Wednesday, May 1, 2019

Against the Tide by Irene Savvides


Title: Against The Tide
Author: Irene Savvides
Publisher: ABC Books
Publish date: 2008
ISBN: 9 780733 322907


‘We float on fat expectations
And big helpings of nostalgia
To a land memory has rendered perfect
By absence and a good dose of bitter wine.’



I’m going to get a tad vehement here. This is a bona fide world-class Australian YA offering, and yet wherever you look, it’s out of print. You can scarcely find a review of it, and when you do they focus on appreciating the depiction of the struggles of young people, specifically immigrants.

It’s so much more than that.

Firstly, no-one is mentioning that it’s a blatant (and successful) homage to The Odyssey. From the very first pages, the descriptions of wine and sea, and the direct and insistent reference to the exported Greekness, along with the obvious similarity the verse format, make the allusions inescapable. The longing for home, regardless of where ‘home’ is, is the central theme of the book, not the struggle of young people specifically – even though these are indeed the main protagonists. Travel, distance, memory, and overcoming monsters. These are the themes.

In addition to the usual techniques, the characterization is accomplished partially through the clear differences in verse form for all the man characters. Which reminds me that (in my vehemence) I have gone about this review in an unorthodox fashion.

It’s a verse novel. The main characters are high school students: Katie (an ocean swimmer nut, whose mother has run off with her uncle, and who moves inland from Cronulla with her father as a result); Effie (from the Greek community at Westmead, where Katie moves to); and Christie (likewise a Greek from Westmead who is a rapper who drops out of school to continue the family baking business). In the meantime Katie’s cousin Matt (also an ocean swimmer and the son of her uncle her mother ran off with – they have similar problems, you see) and Effie fall in love with each other. The narrative revolves around the sea, with the two ocean swimmers living and breathing it and Effie not being able to swim because her baby brother drowned in it years ago. Friendships form, help is extended, mistakes are made and rectified.

The 2005 Cronulla Riots are brought in towards the close of the novel. Like with Odysseus’ homecoming, ‘home’ is made strange. The Suitors are the hire-a-mob rioters who have no place in the home and are there merely to ruin it for their own pleasure. Like Odysseus, the protagonists ultimately deal with the issues by moving away again – although, this not being the Bronze Age, there’s no vengeful slaughter in the meantime (shucks).
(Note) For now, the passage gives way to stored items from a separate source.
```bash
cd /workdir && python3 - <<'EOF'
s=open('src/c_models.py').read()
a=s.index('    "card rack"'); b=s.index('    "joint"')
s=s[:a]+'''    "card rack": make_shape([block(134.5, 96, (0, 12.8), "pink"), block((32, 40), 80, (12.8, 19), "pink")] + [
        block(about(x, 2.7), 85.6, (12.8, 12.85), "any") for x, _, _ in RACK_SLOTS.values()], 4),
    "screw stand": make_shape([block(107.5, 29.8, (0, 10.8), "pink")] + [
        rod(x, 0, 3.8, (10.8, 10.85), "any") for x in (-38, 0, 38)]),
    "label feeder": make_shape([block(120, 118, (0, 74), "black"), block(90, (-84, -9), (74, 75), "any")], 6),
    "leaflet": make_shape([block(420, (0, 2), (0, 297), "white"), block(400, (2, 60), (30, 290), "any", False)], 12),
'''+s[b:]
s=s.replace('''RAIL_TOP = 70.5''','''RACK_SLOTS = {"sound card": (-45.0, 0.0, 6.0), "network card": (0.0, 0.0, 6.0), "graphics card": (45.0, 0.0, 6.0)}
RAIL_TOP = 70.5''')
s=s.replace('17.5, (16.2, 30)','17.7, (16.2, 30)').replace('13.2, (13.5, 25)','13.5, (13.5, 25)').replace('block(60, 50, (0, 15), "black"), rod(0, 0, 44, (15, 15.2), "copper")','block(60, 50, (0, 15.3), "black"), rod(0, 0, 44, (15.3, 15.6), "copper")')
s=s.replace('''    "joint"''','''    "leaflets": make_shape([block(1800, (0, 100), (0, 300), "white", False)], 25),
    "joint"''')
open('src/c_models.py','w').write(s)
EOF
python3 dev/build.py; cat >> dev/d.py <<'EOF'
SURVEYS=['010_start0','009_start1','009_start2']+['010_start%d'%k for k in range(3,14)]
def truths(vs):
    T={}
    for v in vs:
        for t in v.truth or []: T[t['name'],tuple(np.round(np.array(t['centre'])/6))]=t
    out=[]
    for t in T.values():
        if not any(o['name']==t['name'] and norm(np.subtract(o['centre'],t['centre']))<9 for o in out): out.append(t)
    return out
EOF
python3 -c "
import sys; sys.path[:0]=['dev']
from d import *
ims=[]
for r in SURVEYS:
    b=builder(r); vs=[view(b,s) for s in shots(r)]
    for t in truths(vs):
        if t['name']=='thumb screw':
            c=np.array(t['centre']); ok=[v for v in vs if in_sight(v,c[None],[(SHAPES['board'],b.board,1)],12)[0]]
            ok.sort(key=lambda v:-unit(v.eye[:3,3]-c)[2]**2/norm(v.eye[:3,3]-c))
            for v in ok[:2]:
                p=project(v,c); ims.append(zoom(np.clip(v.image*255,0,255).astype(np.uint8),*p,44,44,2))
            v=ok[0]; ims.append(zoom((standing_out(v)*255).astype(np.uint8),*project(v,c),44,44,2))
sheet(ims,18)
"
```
My own piece is now joining the throngs of lame reviews, because to do the book justice would take detailed analysis and a thorough exposition of all the themes and techniques. Which I’m not about to do. In the meantime I’ll sit back and be grateful that someone still actually takes the trouble to write work like this, even if it’s then handed out to unwilling schoolkids and left to run out of print in a dusty corner. Homer never died, after all.